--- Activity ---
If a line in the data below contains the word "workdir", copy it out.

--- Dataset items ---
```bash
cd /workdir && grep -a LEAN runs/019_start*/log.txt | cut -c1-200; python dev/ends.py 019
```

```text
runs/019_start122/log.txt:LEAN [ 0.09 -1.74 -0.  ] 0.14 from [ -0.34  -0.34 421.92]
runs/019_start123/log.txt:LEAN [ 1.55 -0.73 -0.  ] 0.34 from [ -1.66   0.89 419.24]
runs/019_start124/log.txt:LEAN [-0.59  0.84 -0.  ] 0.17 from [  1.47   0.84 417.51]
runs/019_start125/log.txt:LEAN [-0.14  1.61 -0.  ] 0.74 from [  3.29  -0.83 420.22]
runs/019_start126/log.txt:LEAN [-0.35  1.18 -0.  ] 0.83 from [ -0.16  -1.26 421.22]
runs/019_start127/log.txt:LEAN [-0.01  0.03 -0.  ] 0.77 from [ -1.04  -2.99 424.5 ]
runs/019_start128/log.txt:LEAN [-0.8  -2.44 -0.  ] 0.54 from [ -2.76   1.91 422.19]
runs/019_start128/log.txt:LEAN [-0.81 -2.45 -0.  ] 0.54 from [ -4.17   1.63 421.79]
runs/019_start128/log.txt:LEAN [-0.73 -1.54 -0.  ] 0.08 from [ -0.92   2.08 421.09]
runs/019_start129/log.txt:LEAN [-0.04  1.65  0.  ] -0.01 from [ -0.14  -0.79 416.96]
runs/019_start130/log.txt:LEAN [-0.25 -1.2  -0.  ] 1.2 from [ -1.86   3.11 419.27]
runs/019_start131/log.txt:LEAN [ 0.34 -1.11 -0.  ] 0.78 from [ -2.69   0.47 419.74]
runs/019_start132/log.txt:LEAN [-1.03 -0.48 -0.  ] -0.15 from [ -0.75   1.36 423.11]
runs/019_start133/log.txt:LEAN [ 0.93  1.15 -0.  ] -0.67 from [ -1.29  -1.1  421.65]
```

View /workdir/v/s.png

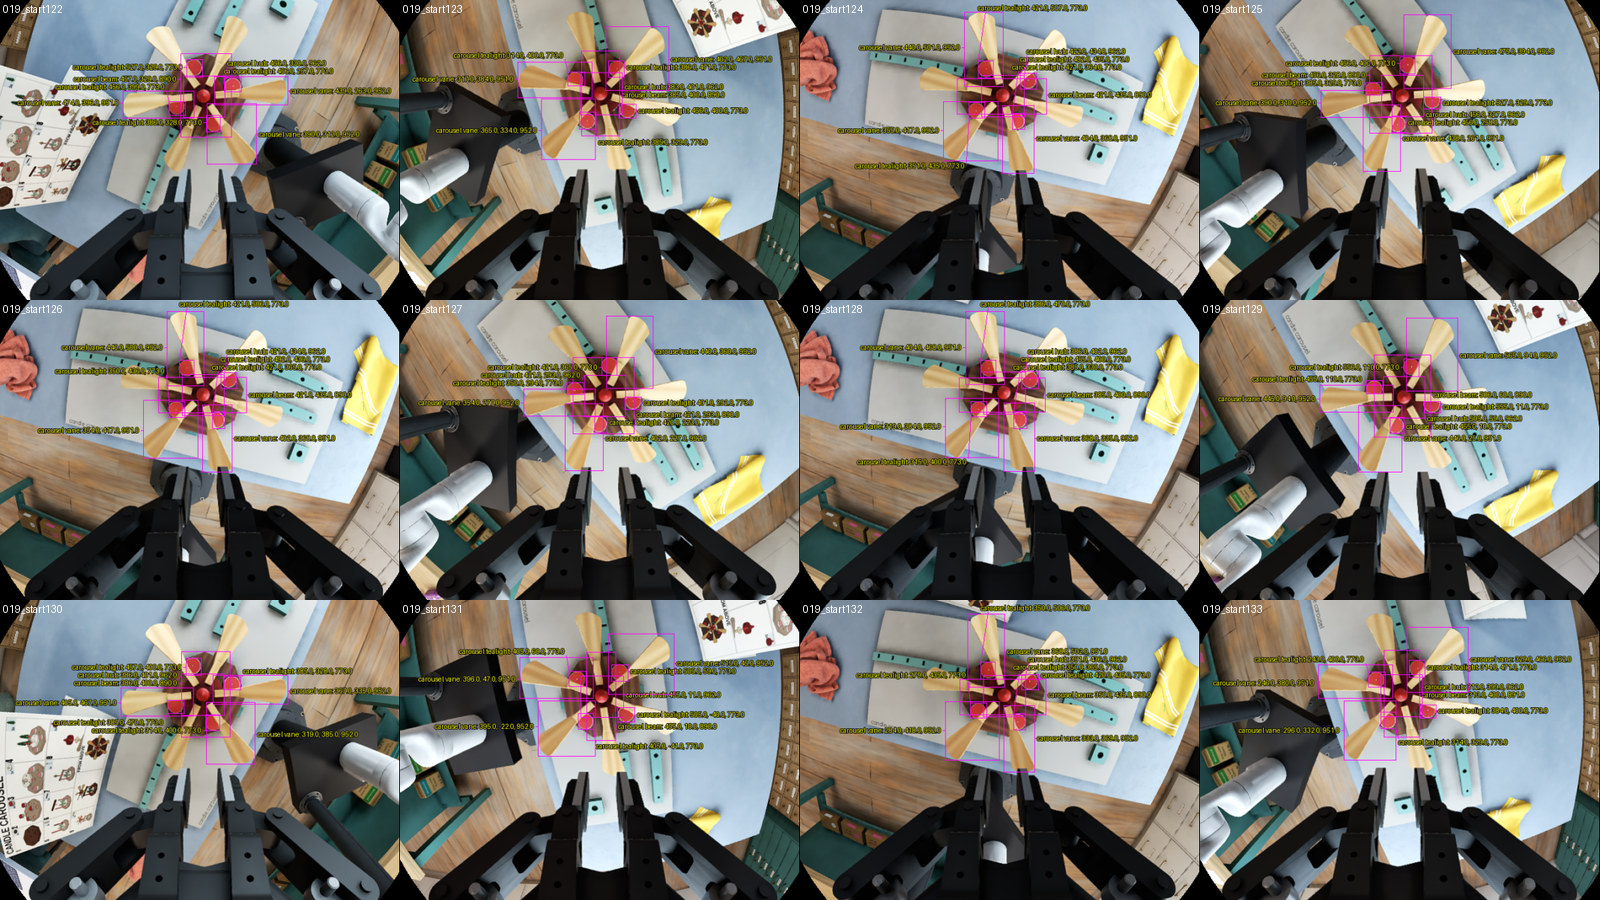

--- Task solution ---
cd /workdir && grep -a LEAN runs/019_start*/log.txt | cut -c1-200; python dev/ends.py 019
View /workdir/v/s.png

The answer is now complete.